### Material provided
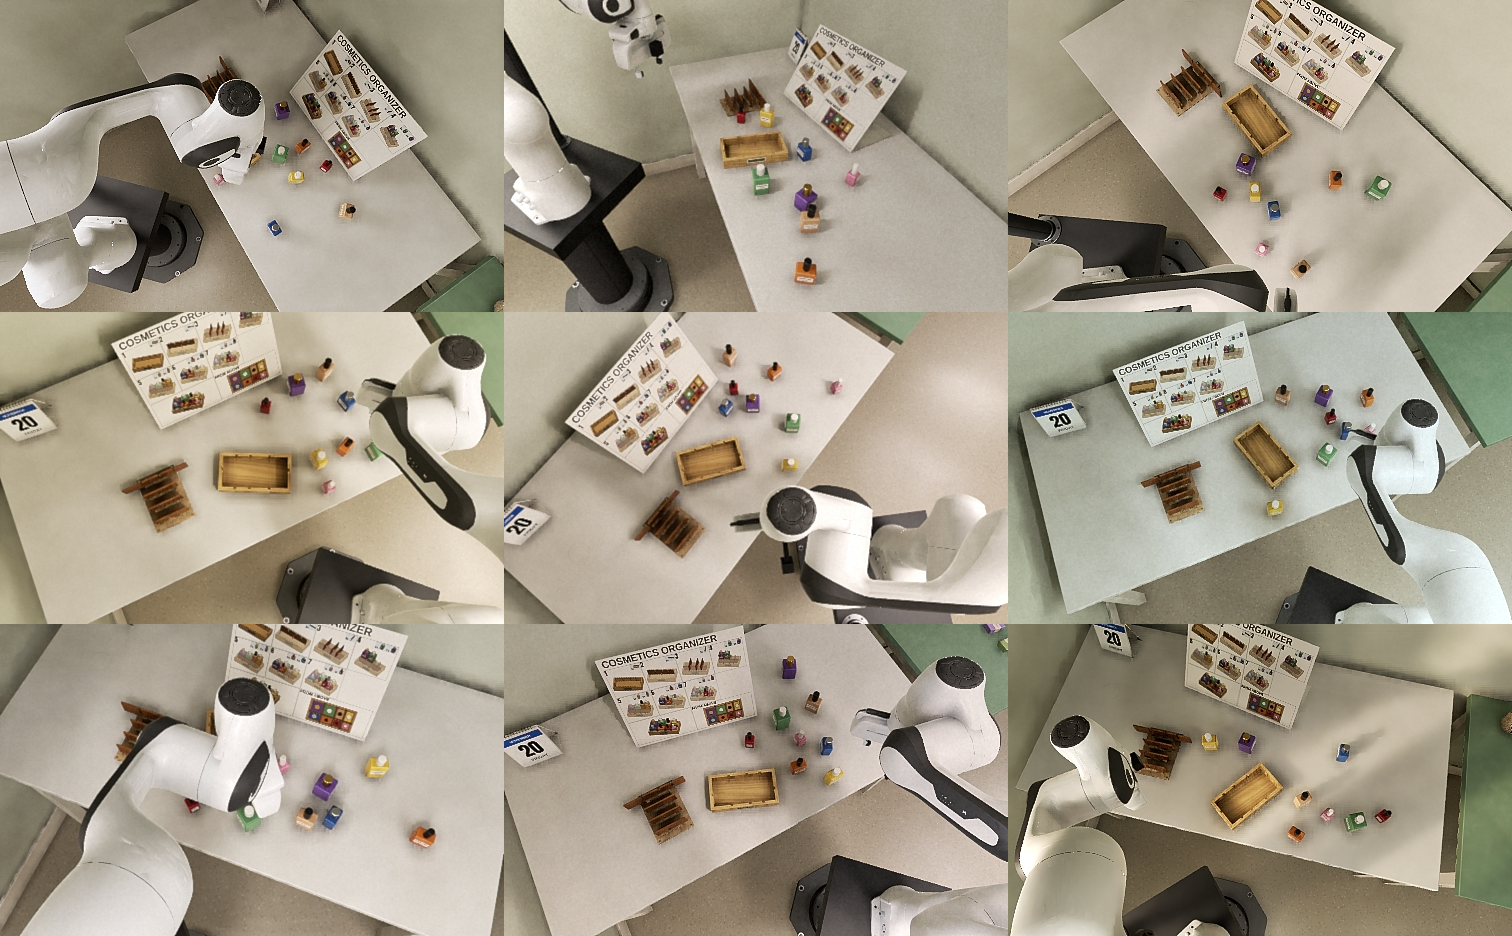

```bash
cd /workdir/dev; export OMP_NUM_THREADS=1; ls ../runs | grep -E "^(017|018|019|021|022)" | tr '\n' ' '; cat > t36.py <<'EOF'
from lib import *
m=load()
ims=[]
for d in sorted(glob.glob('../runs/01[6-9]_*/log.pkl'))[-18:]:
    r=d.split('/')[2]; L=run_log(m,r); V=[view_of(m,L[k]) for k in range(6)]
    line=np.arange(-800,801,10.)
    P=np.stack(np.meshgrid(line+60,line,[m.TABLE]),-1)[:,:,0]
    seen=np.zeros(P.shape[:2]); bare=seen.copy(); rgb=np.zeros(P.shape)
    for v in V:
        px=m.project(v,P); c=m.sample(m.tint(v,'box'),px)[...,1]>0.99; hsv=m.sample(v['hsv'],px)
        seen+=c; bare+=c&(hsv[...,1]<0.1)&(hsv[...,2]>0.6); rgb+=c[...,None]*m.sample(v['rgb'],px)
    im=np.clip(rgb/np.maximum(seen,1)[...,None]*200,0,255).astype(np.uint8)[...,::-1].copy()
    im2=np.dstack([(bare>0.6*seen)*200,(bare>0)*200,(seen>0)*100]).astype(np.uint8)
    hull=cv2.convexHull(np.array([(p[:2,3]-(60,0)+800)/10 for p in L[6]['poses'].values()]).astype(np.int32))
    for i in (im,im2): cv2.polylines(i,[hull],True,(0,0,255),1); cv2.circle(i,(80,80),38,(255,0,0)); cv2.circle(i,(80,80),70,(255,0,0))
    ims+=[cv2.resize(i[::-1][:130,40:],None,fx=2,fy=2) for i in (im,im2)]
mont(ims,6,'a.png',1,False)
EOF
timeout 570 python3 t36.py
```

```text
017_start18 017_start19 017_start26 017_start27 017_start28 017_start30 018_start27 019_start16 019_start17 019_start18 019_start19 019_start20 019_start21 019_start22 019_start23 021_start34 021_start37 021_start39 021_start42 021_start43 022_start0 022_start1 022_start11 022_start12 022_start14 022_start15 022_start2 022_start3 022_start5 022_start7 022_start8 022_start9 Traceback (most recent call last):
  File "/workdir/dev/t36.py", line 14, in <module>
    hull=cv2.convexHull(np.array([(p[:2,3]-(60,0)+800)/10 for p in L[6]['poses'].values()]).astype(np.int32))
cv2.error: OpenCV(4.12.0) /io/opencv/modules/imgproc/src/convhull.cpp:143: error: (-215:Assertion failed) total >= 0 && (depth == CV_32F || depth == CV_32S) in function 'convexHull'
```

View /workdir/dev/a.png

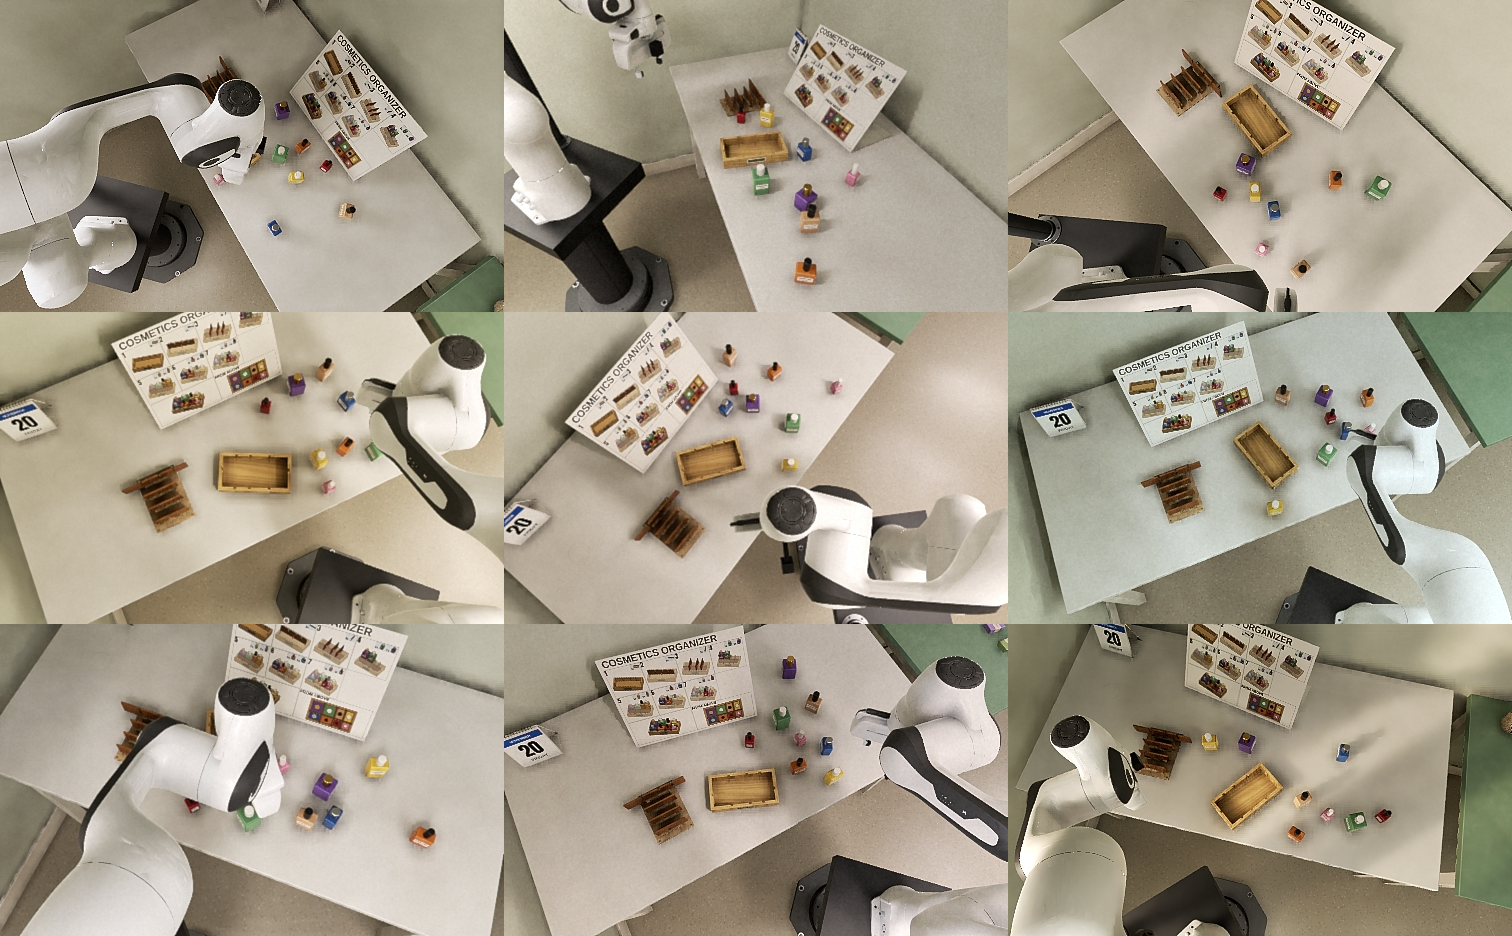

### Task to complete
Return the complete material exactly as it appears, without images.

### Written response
```bash
cd /workdir/dev; export OMP_NUM_THREADS=1; ls ../runs | grep -E "^(017|018|019|021|022)" | tr '\n' ' '; cat > t36.py <<'EOF'
from lib import *
m=load()
ims=[]
for d in sorted(glob.glob('../runs/01[6-9]_*/log.pkl'))[-18:]:
    r=d.split('/')[2]; L=run_log(m,r); V=[view_of(m,L[k]) for k in range(6)]
    line=np.arange(-800,801,10.)
    P=np.stack(np.meshgrid(line+60,line,[m.TABLE]),-1)[:,:,0]
    seen=np.zeros(P.shape[:2]); bare=seen.copy(); rgb=np.zeros(P.shape)
    for v in V:
        px=m.project(v,P); c=m.sample(m.tint(v,'box'),px)[...,1]>0.99; hsv=m.sample(v['hsv'],px)
        seen+=c; bare+=c&(hsv[...,1]<0.1)&(hsv[...,2]>0.6); rgb+=c[...,None]*m.sample(v['rgb'],px)
    im=np.clip(rgb/np.maximum(seen,1)[...,None]*200,0,255).astype(np.uint8)[...,::-1].copy()
    im2=np.dstack([(bare>0.6*seen)*200,(bare>0)*200,(seen>0)*100]).astype(np.uint8)
    hull=cv2.convexHull(np.array([(p[:2,3]-(60,0)+800)/10 for p in L[6]['poses'].values()]).astype(np.int32))
    for i in (im,im2): cv2.polylines(i,[hull],True,(0,0,255),1); cv2.circle(i,(80,80),38,(255,0,0)); cv2.circle(i,(80,80),70,(255,0,0))
    ims+=[cv2.resize(i[::-1][:130,40:],None,fx=2,fy=2) for i in (im,im2)]
mont(ims,6,'a.png',1,False)
EOF
timeout 570 python3 t36.py
```

```text
017_start18 017_start19 017_start26 017_start27 017_start28 017_start30 018_start27 019_start16 019_start17 019_start18 019_start19 019_start20 019_start21 019_start22 019_start23 021_start34 021_start37 021_start39 021_start42 021_start43 022_start0 022_start1 022_start11 022_start12 022_start14 022_start15 022_start2 022_start3 022_start5 022_start7 022_start8 022_start9 Traceback (most recent call last):
  File "/workdir/dev/t36.py", line 14, in <module>
    hull=cv2.convexHull(np.array([(p[:2,3]-(60,0)+800)/10 for p in L[6]['poses'].values()]).astype(np.int32))
cv2.error: OpenCV(4.12.0) /io/opencv/modules/imgproc/src/convhull.cpp:143: error: (-215:Assertion failed) total >= 0 && (depth == CV_32F || depth == CV_32S) in function 'convexHull'
```

View /workdir/dev/a.png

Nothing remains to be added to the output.